New Molecule Discovery Shows Promise Against Tamoxifen-Resistant Breast Cancers

By Amanda Gardner
HealthDay Reporter

Tuesday, June 17, 2008; 3:00 AM

Copyright © 2008 ScoutNews, LLC. All rights reserved.

MONDAY, June 16 (HealthDay News) -- Researchers have identified a new group of compounds that might one day be added to the armamentarium of therapies designed to fight estrogen-fueled breast cancer.

"This is a potential new approach to treating hormonally sensitive tumors," said Dr. Len Lichtenfeld, deputy chief medical officer of the American Cancer Society. "If it proves to work with a lot of further research, then it does have potential as an important part of cancer research."

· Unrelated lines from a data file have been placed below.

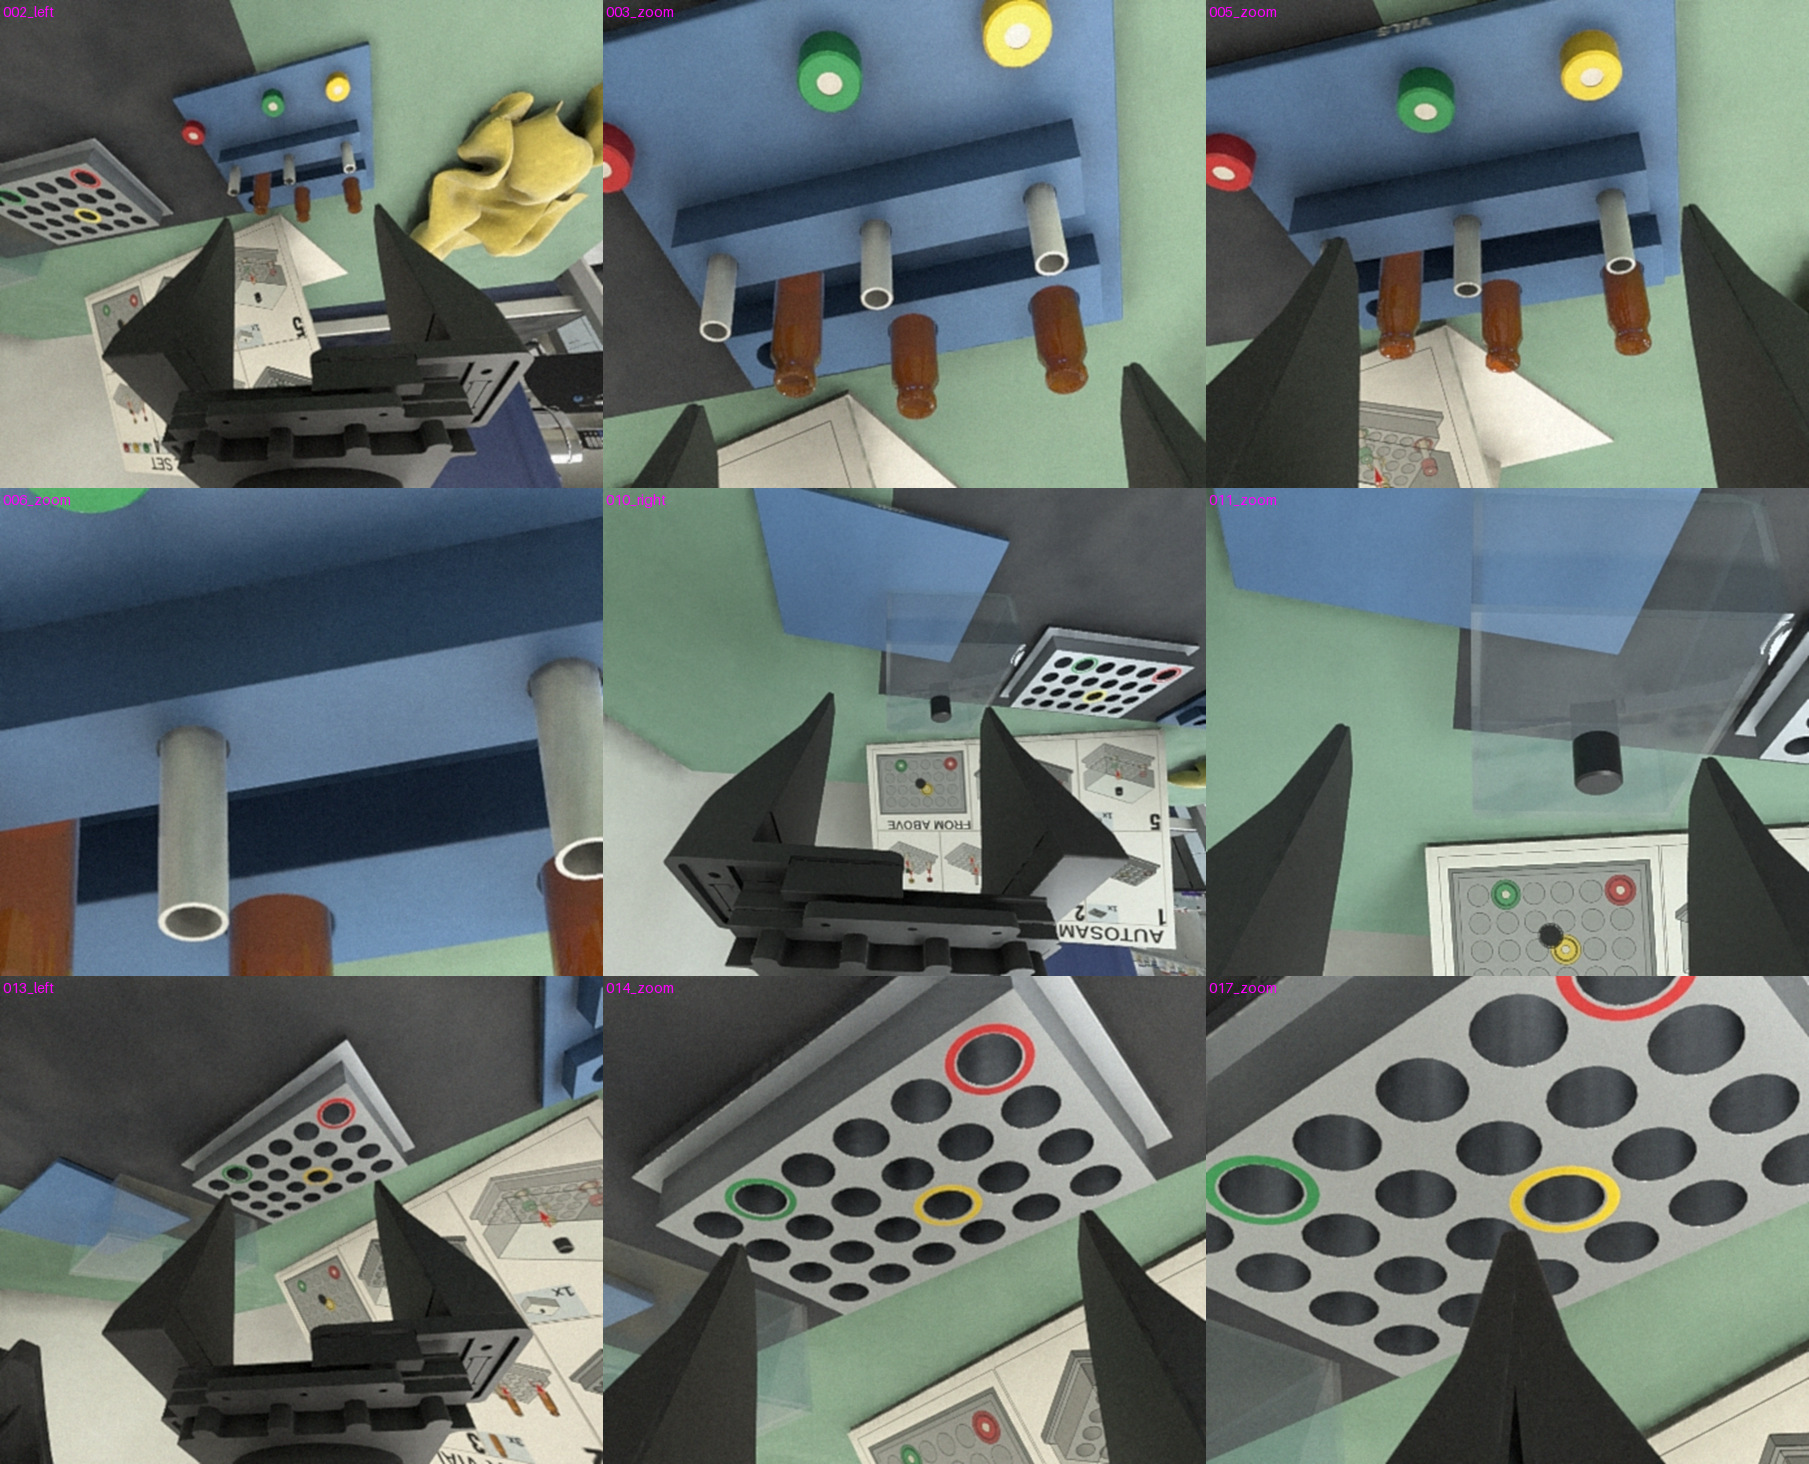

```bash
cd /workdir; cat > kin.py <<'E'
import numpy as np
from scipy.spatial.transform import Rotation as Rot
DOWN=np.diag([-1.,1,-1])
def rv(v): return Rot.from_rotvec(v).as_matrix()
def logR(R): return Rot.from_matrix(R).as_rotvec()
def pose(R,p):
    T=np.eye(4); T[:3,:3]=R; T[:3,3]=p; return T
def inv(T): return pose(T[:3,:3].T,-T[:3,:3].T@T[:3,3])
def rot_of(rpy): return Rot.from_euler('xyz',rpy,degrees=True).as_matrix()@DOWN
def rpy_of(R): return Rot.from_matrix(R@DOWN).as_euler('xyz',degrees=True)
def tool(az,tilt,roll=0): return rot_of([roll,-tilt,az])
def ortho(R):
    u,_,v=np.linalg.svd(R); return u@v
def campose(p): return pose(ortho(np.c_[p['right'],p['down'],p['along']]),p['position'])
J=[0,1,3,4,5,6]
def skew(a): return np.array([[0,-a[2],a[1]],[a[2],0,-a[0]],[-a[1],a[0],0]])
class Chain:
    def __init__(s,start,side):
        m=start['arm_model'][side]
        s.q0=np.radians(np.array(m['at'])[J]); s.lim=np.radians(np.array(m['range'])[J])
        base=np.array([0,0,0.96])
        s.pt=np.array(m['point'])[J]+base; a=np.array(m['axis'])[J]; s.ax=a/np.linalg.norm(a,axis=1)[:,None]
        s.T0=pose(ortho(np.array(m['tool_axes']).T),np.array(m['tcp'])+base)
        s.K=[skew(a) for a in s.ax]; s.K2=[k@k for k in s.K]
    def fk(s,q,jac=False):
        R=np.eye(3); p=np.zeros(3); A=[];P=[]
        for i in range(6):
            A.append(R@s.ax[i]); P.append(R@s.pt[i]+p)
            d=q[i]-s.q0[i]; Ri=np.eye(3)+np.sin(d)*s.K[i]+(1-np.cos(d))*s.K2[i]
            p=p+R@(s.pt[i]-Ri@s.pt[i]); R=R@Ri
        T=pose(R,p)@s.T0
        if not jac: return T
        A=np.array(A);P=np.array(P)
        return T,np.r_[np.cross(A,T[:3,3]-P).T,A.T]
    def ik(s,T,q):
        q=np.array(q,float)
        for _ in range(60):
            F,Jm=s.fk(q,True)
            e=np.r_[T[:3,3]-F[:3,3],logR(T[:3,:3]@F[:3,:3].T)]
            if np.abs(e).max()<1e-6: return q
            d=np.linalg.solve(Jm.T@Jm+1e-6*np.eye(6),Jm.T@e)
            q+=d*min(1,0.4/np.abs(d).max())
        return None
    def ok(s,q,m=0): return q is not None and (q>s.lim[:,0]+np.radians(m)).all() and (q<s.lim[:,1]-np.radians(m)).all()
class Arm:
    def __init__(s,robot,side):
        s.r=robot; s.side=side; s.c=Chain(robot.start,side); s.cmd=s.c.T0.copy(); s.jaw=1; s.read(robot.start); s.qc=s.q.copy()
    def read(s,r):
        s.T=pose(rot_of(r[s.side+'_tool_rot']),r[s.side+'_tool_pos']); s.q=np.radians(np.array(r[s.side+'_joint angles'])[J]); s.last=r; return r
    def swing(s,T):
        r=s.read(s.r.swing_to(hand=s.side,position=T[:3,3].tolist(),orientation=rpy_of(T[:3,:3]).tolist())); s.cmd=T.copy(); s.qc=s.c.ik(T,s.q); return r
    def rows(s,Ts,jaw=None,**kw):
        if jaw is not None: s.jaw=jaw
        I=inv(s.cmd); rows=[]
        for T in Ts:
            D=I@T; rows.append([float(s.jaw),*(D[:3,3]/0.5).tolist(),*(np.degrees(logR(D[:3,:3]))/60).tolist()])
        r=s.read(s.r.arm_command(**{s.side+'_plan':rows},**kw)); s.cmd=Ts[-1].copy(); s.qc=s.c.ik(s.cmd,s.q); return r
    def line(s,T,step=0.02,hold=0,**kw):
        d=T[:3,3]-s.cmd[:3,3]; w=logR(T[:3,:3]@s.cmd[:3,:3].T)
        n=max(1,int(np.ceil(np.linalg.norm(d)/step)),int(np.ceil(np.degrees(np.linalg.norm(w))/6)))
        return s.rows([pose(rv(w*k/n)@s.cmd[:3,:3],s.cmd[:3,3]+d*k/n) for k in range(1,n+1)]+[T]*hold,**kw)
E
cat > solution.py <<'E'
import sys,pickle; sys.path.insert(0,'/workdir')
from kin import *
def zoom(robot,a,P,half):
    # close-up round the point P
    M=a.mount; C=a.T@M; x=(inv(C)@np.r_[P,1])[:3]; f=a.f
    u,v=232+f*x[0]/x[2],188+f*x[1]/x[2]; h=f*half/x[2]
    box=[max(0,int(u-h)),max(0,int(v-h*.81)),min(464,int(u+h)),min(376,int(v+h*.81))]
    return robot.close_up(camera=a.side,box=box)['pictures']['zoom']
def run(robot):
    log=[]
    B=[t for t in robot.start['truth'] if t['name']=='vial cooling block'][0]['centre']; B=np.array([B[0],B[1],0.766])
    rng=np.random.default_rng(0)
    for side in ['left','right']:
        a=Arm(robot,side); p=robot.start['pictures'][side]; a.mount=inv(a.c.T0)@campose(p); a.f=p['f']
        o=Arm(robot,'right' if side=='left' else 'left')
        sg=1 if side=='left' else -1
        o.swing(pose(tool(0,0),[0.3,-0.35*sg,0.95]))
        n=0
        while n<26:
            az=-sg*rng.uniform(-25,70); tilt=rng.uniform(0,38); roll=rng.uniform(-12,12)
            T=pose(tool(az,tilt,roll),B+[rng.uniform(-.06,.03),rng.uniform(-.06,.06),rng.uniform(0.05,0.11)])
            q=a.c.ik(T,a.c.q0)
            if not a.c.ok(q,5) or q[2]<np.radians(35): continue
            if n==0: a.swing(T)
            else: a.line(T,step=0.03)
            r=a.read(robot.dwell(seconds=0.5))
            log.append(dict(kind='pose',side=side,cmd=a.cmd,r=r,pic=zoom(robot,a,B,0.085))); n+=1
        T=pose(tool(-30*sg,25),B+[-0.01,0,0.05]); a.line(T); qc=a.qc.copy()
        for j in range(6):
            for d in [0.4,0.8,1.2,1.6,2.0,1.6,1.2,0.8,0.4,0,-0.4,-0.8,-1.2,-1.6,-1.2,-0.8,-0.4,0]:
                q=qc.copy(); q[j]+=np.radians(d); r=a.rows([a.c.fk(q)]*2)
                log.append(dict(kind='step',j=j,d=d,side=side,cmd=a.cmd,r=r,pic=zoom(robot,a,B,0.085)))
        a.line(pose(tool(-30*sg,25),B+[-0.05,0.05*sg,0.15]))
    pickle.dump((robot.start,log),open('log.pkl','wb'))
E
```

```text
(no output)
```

The study, by researchers from the University of North Carolina, Chapel Hill, the University of Colorado Health Sciences Center, Denver, and the University of Illinois, Urbana-Champaign, was presented Monday at the annual meeting of the Endocrine Society, in San Francisco.



The molecule, called TPBM, and related drugs may have a role in treating patients who have become resistant to other hormone-based therapies, such as tamoxifen.

"We have a large number of people who have estrogen receptor-positive breast cancer who respond wonderfully to hormone therapy. But, sometimes, after one or two years, the hormone therapy stops working," said Dr. Jay Brooks, chairman of hematology/oncology at Ochsner Health System in Baton Rouge, La. "[Then] we'll switch to something else. That works for about a year before the cancer progresses. So what is it that's happening in those cancer cells that they become resistant? Perhaps there is another mechanism in which we can try to keep cells in response, and this would perhaps be one of them."

Some two-thirds of all breast cancers are estrogen receptor-positive and therefore respond to hormonal treatments such as tamoxifen or the newer aromatase inhibitors.

Tamoxifen blocks estrogen receptors on breast cancer cells, while aromatase inhibitors interfere with the body's ability to produce estrogen.

But almost all cancers in this category eventually become resistant to tamoxifen and, in some cases, tamoxifen may even turn the tables and start acting like estrogen, thereby fueling tumor growth.